When screaming from the stands or at the television is not enough, some emotional sports fans take to social media to air their feelings about athletes who disappoint them. 

Black text that reads why this matters
Professional athletes deal with online trolls and criticism every day, but angry fans must be made aware of the consequences of their online behavior so they can learn to respect athletes even when they are not winning.

Fans may believe that their comments will get lost among thousands of others, but many athletes actually do scroll through social media like the rest of us. Even the biggest superstars find time to fight the  followers called “trolls” on social media.  Kevin Durant created burner Twitter accounts to respond to his critics. 

More recently, safety Jermaine Whitehead was released by the Cleveland Browns after he took to Twitter following a recent loss to respond to multiple people criticizing his efforts in the game.
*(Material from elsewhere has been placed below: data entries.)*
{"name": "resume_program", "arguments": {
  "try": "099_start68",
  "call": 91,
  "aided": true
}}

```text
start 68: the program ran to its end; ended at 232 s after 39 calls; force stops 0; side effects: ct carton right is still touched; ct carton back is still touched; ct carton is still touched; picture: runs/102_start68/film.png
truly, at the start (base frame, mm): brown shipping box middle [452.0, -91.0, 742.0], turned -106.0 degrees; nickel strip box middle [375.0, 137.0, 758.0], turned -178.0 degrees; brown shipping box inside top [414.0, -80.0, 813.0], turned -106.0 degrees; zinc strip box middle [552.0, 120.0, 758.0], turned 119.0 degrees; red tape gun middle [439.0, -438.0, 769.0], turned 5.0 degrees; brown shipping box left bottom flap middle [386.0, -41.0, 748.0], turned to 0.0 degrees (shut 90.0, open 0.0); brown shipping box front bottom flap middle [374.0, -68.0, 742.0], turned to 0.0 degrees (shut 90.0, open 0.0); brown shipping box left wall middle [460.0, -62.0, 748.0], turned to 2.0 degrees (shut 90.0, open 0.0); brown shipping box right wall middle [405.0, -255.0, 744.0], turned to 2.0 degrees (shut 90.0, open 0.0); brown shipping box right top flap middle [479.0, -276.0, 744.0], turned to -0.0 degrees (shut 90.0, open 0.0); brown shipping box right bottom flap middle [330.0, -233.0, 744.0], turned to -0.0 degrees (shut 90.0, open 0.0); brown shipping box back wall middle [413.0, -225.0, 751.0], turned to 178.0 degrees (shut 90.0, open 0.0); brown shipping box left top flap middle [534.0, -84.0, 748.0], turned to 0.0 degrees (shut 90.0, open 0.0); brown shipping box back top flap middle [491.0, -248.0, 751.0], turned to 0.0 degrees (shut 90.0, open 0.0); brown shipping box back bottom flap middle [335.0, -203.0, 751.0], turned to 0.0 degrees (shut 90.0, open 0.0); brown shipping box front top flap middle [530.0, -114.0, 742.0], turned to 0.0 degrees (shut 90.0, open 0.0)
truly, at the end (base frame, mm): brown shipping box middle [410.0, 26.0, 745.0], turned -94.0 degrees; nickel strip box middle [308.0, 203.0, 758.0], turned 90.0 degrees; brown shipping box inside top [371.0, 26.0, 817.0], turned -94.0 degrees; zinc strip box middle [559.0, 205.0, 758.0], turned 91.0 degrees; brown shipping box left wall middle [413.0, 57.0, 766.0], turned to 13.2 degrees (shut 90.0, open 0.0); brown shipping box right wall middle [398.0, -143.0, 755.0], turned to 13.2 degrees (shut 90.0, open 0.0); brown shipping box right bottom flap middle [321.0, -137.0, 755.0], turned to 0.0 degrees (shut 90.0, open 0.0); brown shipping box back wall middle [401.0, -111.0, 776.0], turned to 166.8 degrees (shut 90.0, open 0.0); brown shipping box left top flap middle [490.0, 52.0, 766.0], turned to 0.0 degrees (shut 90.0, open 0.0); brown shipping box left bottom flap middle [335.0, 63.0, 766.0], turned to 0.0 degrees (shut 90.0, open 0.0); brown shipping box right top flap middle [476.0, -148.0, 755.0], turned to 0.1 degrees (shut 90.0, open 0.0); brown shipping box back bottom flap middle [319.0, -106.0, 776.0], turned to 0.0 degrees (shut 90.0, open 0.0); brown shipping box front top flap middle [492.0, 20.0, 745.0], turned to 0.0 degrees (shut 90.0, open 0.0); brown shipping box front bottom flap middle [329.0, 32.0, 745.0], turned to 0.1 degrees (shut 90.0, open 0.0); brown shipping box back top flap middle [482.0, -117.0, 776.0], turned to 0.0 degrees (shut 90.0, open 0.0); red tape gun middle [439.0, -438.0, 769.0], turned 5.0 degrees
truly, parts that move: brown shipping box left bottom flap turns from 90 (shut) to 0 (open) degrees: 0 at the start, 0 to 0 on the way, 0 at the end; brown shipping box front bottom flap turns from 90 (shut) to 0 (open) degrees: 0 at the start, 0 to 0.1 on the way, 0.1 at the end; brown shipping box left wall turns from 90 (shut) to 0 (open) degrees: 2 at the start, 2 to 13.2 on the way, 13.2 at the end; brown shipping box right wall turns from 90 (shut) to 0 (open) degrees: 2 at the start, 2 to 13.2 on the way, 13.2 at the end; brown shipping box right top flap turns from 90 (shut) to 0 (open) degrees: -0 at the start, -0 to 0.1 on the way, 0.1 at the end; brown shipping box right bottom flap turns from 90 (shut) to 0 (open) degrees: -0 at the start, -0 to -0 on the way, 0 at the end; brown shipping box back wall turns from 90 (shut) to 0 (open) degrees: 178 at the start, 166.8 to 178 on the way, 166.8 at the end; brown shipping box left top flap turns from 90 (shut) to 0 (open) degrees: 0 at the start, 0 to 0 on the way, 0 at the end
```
Whitehead threatened multiple people with violence, including threats to kill them. His comments were quickly condemned by the Browns before the NFL team subsequently released him.

 Tennis star Serena Williams is also all too familiar with the dark, disgusting side of the internet. Even as one of the most accomplished and dominant athletes in history, she has been attacked by strangers on the internet for that very reason. Because she has worked so hard to maintain her elite athletic physique in order to be so dominant, internet trolls have pushed a “conspiracy theory” that Williams was born a male. 

While Williams admits how difficult it has been to deal with that same slander throughout her career, she has maintained her professional image in her responses to such falsehoods. She says she realizes that the trolls will continue to talk as long as they are dissatisfied with their lives, so she simply has found a way to ignore the noise. She has not let it stop her from becoming one of the most legendary athletes in history. 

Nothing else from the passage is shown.